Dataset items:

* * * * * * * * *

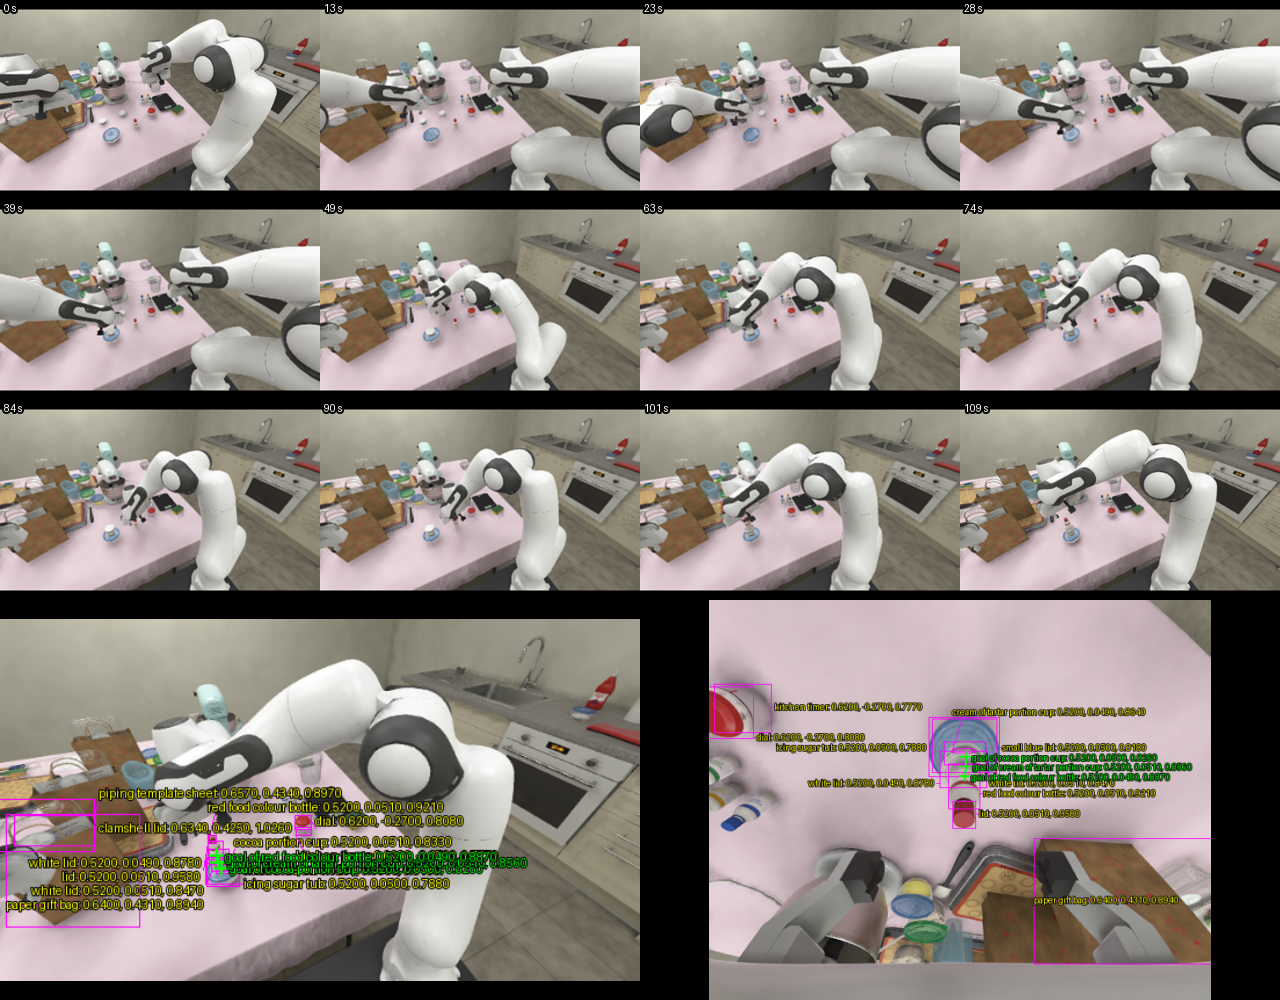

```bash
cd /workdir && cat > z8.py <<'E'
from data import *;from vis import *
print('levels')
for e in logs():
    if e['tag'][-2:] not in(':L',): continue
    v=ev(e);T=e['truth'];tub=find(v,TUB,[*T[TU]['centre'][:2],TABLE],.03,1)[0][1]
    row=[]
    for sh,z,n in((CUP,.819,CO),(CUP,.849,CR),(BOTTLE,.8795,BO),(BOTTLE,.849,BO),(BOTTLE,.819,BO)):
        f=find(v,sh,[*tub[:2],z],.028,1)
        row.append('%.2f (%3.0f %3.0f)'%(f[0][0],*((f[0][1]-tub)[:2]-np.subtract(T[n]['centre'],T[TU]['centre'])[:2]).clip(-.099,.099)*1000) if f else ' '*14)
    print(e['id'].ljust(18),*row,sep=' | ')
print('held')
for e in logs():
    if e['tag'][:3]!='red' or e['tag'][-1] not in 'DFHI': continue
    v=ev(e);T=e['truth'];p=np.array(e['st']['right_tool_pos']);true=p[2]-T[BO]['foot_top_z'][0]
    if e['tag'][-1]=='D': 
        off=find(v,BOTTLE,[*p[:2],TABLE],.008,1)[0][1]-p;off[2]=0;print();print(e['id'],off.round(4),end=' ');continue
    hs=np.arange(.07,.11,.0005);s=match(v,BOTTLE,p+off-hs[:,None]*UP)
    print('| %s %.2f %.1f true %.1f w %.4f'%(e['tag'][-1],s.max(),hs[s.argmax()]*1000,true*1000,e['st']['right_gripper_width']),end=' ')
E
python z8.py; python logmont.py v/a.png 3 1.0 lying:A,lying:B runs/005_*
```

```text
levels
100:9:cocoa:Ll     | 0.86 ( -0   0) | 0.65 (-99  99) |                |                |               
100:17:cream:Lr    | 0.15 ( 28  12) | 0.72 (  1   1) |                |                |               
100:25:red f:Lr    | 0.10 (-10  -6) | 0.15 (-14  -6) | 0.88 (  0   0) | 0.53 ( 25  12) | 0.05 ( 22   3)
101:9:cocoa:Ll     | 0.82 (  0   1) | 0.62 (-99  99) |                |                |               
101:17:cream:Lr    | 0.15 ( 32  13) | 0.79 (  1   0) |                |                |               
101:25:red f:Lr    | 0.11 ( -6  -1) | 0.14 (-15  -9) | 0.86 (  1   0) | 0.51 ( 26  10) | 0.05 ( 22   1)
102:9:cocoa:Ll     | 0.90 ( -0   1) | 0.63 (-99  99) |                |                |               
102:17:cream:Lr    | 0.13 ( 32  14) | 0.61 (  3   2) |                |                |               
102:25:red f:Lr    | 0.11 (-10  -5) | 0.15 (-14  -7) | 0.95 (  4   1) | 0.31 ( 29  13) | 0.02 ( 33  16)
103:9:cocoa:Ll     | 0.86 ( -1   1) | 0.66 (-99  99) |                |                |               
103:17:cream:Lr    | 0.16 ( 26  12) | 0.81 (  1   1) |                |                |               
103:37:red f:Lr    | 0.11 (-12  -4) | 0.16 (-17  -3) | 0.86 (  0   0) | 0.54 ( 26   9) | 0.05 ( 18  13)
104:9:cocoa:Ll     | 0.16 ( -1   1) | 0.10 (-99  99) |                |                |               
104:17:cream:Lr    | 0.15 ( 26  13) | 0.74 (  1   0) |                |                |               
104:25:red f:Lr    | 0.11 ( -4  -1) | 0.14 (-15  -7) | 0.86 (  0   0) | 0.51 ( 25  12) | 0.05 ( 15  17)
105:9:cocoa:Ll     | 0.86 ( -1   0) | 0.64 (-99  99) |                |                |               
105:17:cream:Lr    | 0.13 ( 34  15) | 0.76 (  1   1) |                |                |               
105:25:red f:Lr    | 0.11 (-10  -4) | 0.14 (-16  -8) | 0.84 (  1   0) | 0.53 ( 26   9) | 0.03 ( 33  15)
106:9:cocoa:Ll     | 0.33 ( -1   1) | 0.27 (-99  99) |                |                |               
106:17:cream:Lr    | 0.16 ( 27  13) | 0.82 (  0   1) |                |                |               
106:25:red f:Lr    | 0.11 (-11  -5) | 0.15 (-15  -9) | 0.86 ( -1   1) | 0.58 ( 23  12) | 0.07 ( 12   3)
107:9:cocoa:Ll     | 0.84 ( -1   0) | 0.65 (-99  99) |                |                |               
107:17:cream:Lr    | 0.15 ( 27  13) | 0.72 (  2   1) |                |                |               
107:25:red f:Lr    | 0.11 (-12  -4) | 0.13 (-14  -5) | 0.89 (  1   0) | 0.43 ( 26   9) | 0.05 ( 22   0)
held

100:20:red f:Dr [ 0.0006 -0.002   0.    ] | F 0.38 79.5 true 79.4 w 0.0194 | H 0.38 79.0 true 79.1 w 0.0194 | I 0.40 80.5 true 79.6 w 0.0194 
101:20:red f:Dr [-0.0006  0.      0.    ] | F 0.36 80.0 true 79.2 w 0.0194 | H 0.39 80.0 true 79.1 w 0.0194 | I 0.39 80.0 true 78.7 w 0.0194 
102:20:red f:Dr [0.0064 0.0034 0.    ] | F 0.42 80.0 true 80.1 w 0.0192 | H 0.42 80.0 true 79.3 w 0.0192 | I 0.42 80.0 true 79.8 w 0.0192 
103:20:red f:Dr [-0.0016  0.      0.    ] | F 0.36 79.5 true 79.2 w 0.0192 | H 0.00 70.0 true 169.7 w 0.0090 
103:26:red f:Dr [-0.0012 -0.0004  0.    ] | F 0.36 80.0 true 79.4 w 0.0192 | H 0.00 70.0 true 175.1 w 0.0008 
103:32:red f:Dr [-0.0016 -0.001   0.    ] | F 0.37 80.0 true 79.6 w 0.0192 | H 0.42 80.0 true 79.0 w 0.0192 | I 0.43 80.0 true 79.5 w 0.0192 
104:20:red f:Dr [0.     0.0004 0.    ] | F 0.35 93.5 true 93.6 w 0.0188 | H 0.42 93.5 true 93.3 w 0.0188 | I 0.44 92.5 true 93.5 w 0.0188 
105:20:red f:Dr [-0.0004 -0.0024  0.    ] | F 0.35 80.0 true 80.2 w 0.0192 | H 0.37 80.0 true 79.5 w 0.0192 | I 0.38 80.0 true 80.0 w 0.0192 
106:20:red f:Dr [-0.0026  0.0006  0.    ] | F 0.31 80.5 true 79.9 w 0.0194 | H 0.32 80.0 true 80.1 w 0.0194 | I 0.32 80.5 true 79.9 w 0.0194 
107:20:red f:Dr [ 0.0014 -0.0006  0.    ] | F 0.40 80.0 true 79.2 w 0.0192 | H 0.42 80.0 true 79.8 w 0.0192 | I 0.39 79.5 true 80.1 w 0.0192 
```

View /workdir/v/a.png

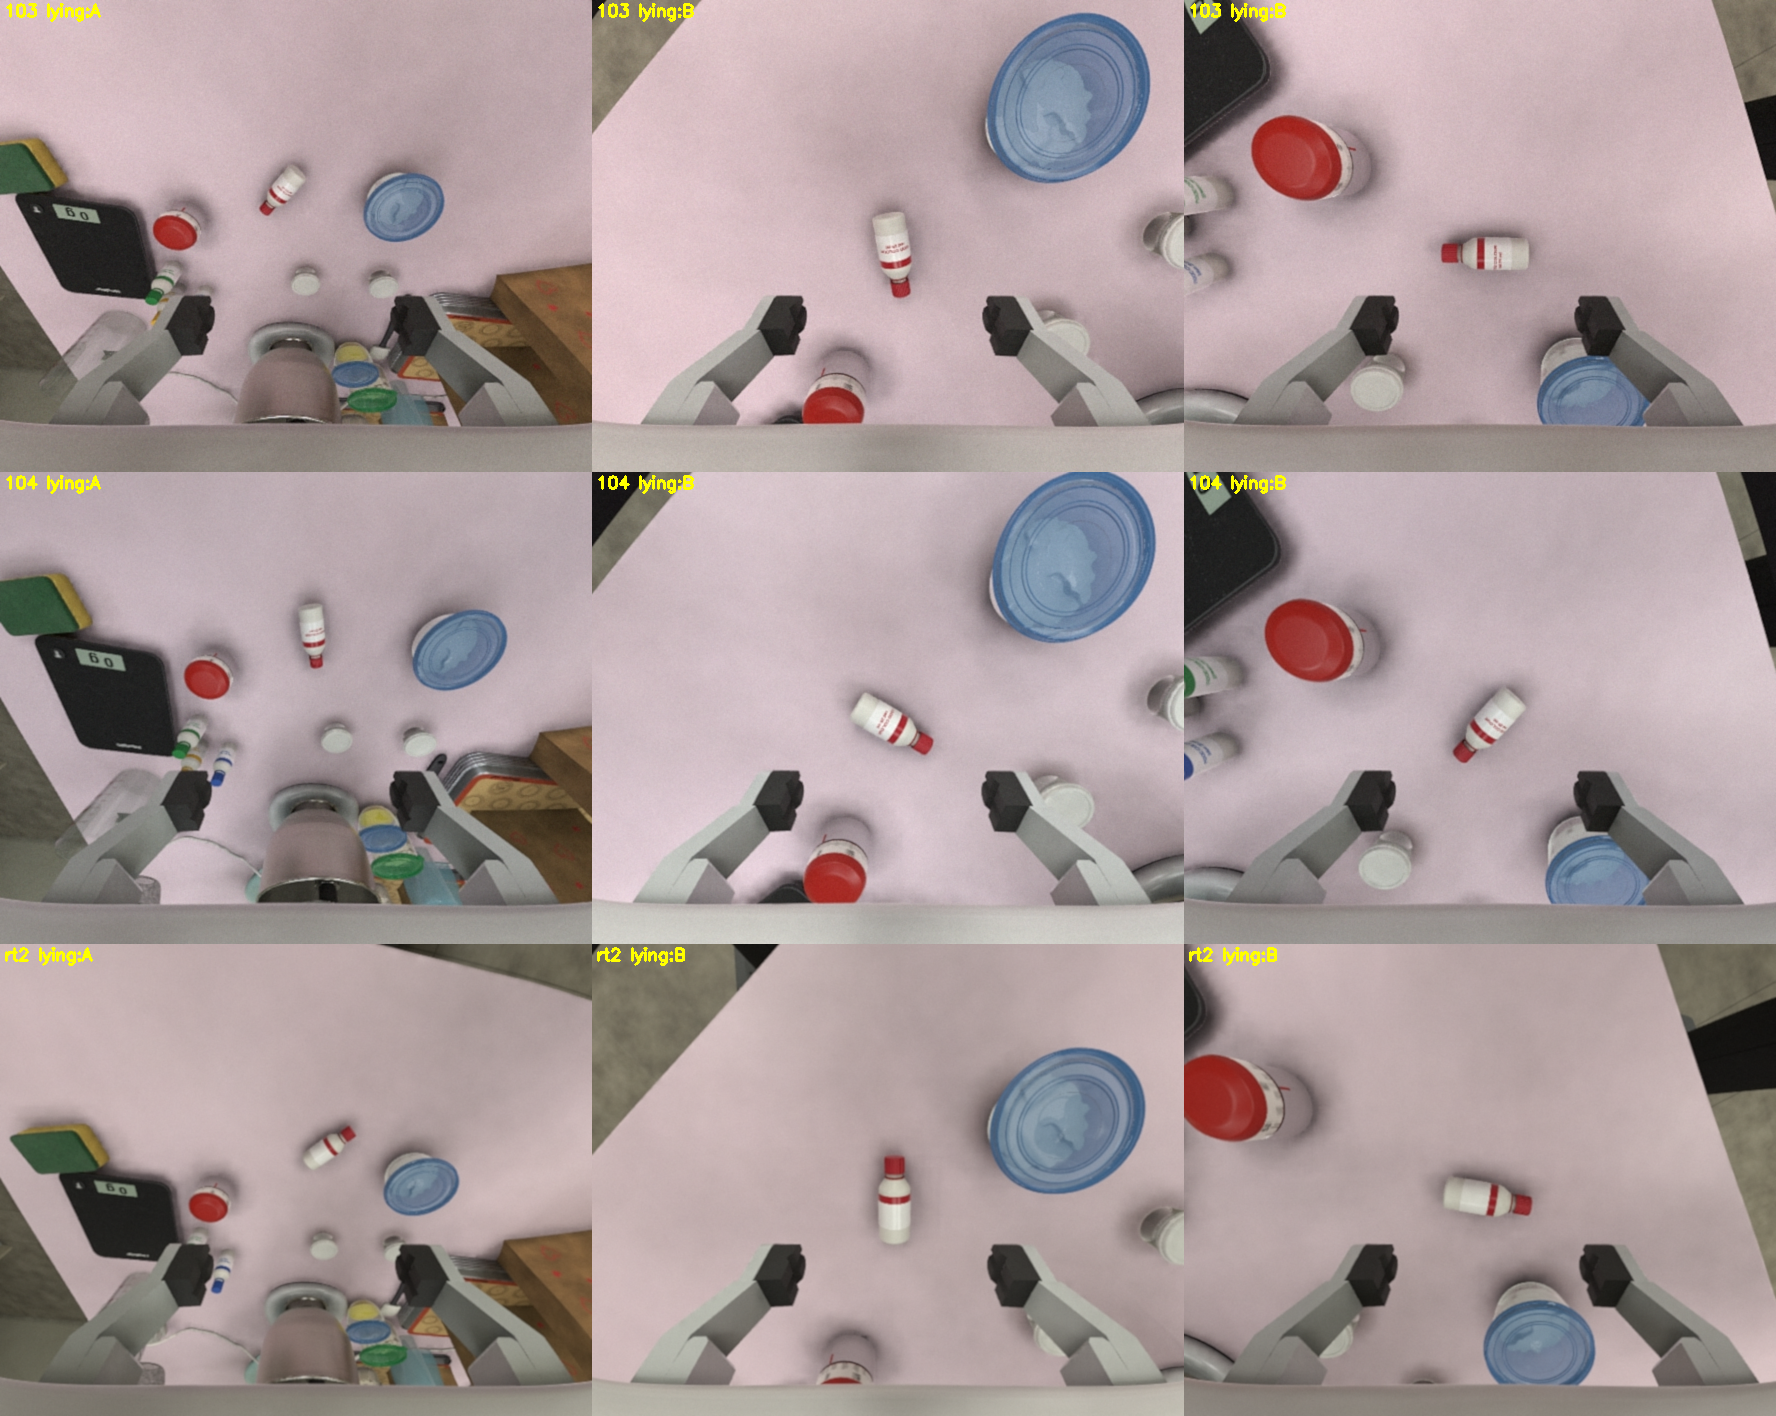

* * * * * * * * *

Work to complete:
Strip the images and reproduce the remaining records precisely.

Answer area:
```bash
cd /workdir && cat > z8.py <<'E'
from data import *;from vis import *
print('levels')
for e in logs():
    if e['tag'][-2:] not in(':L',): continue
    v=ev(e);T=e['truth'];tub=find(v,TUB,[*T[TU]['centre'][:2],TABLE],.03,1)[0][1]
    row=[]
    for sh,z,n in((CUP,.819,CO),(CUP,.849,CR),(BOTTLE,.8795,BO),(BOTTLE,.849,BO),(BOTTLE,.819,BO)):
        f=find(v,sh,[*tub[:2],z],.028,1)
        row.append('%.2f (%3.0f %3.0f)'%(f[0][0],*((f[0][1]-tub)[:2]-np.subtract(T[n]['centre'],T[TU]['centre'])[:2]).clip(-.099,.099)*1000) if f else ' '*14)
    print(e['id'].ljust(18),*row,sep=' | ')
print('held')
for e in logs():
    if e['tag'][:3]!='red' or e['tag'][-1] not in 'DFHI': continue
    v=ev(e);T=e['truth'];p=np.array(e['st']['right_tool_pos']);true=p[2]-T[BO]['foot_top_z'][0]
    if e['tag'][-1]=='D': 
        off=find(v,BOTTLE,[*p[:2],TABLE],.008,1)[0][1]-p;off[2]=0;print();print(e['id'],off.round(4),end=' ');continue
    hs=np.arange(.07,.11,.0005);s=match(v,BOTTLE,p+off-hs[:,None]*UP)
    print('| %s %.2f %.1f true %.1f w %.4f'%(e['tag'][-1],s.max(),hs[s.argmax()]*1000,true*1000,e['st']['right_gripper_width']),end=' ')
E
python z8.py; python logmont.py v/a.png 3 1.0 lying:A,lying:B runs/005_*
```

```text
levels
100:9:cocoa:Ll     | 0.86 ( -0   0) | 0.65 (-99  99) |                |                |               
100:17:cream:Lr    | 0.15 ( 28  12) | 0.72 (  1   1) |                |                |               
100:25:red f:Lr    | 0.10 (-10  -6) | 0.15 (-14  -6) | 0.88 (  0   0) | 0.53 ( 25  12) | 0.05 ( 22   3)
101:9:cocoa:Ll     | 0.82 (  0   1) | 0.62 (-99  99) |                |                |               
101:17:cream:Lr    | 0.15 ( 32  13) | 0.79 (  1   0) |                |                |               
101:25:red f:Lr    | 0.11 ( -6  -1) | 0.14 (-15  -9) | 0.86 (  1   0) | 0.51 ( 26  10) | 0.05 ( 22   1)
102:9:cocoa:Ll     | 0.90 ( -0   1) | 0.63 (-99  99) |                |                |               
102:17:cream:Lr    | 0.13 ( 32  14) | 0.61 (  3   2) |                |                |               
102:25:red f:Lr    | 0.11 (-10  -5) | 0.15 (-14  -7) | 0.95 (  4   1) | 0.31 ( 29  13) | 0.02 ( 33  16)
103:9:cocoa:Ll     | 0.86 ( -1   1) | 0.66 (-99  99) |                |                |               
103:17:cream:Lr    | 0.16 ( 26  12) | 0.81 (  1   1) |                |                |               
103:37:red f:Lr    | 0.11 (-12  -4) | 0.16 (-17  -3) | 0.86 (  0   0) | 0.54 ( 26   9) | 0.05 ( 18  13)
104:9:cocoa:Ll     | 0.16 ( -1   1) | 0.10 (-99  99) |                |                |               
104:17:cream:Lr    | 0.15 ( 26  13) | 0.74 (  1   0) |                |                |               
104:25:red f:Lr    | 0.11 ( -4  -1) | 0.14 (-15  -7) | 0.86 (  0   0) | 0.51 ( 25  12) | 0.05 ( 15  17)
105:9:cocoa:Ll     | 0.86 ( -1   0) | 0.64 (-99  99) |                |                |               
105:17:cream:Lr    | 0.13 ( 34  15) | 0.76 (  1   1) |                |                |               
105:25:red f:Lr    | 0.11 (-10  -4) | 0.14 (-16  -8) | 0.84 (  1   0) | 0.53 ( 26   9) | 0.03 ( 33  15)
106:9:cocoa:Ll     | 0.33 ( -1   1) | 0.27 (-99  99) |                |                |               
106:17:cream:Lr    | 0.16 ( 27  13) | 0.82 (  0   1) |                |                |               
106:25:red f:Lr    | 0.11 (-11  -5) | 0.15 (-15  -9) | 0.86 ( -1   1) | 0.58 ( 23  12) | 0.07 ( 12   3)
107:9:cocoa:Ll     | 0.84 ( -1   0) | 0.65 (-99  99) |                |                |               
107:17:cream:Lr    | 0.15 ( 27  13) | 0.72 (  2   1) |                |                |               
107:25:red f:Lr    | 0.11 (-12  -4) | 0.13 (-14  -5) | 0.89 (  1   0) | 0.43 ( 26   9) | 0.05 ( 22   0)
held

100:20:red f:Dr [ 0.0006 -0.002   0.    ] | F 0.38 79.5 true 79.4 w 0.0194 | H 0.38 79.0 true 79.1 w 0.0194 | I 0.40 80.5 true 79.6 w 0.0194 
101:20:red f:Dr [-0.0006  0.      0.    ] | F 0.36 80.0 true 79.2 w 0.0194 | H 0.39 80.0 true 79.1 w 0.0194 | I 0.39 80.0 true 78.7 w 0.0194 
102:20:red f:Dr [0.0064 0.0034 0.    ] | F 0.42 80.0 true 80.1 w 0.0192 | H 0.42 80.0 true 79.3 w 0.0192 | I 0.42 80.0 true 79.8 w 0.0192 
103:20:red f:Dr [-0.0016  0.      0.    ] | F 0.36 79.5 true 79.2 w 0.0192 | H 0.00 70.0 true 169.7 w 0.0090 
103:26:red f:Dr [-0.0012 -0.0004  0.    ] | F 0.36 80.0 true 79.4 w 0.0192 | H 0.00 70.0 true 175.1 w 0.0008 
103:32:red f:Dr [-0.0016 -0.001   0.    ] | F 0.37 80.0 true 79.6 w 0.0192 | H 0.42 80.0 true 79.0 w 0.0192 | I 0.43 80.0 true 79.5 w 0.0192 
104:20:red f:Dr [0.     0.0004 0.    ] | F 0.35 93.5 true 93.6 w 0.0188 | H 0.42 93.5 true 93.3 w 0.0188 | I 0.44 92.5 true 93.5 w 0.0188 
105:20:red f:Dr [-0.0004 -0.0024  0.    ] | F 0.35 80.0 true 80.2 w 0.0192 | H 0.37 80.0 true 79.5 w 0.0192 | I 0.38 80.0 true 80.0 w 0.0192 
106:20:red f:Dr [-0.0026  0.0006  0.    ] | F 0.31 80.5 true 79.9 w 0.0194 | H 0.32 80.0 true 80.1 w 0.0194 | I 0.32 80.5 true 79.9 w 0.0194 
107:20:red f:Dr [ 0.0014 -0.0006  0.    ] | F 0.40 80.0 true 79.2 w 0.0192 | H 0.42 80.0 true 79.8 w 0.0192 | I 0.39 79.5 true 80.1 w 0.0192 
```

View /workdir/v/a.png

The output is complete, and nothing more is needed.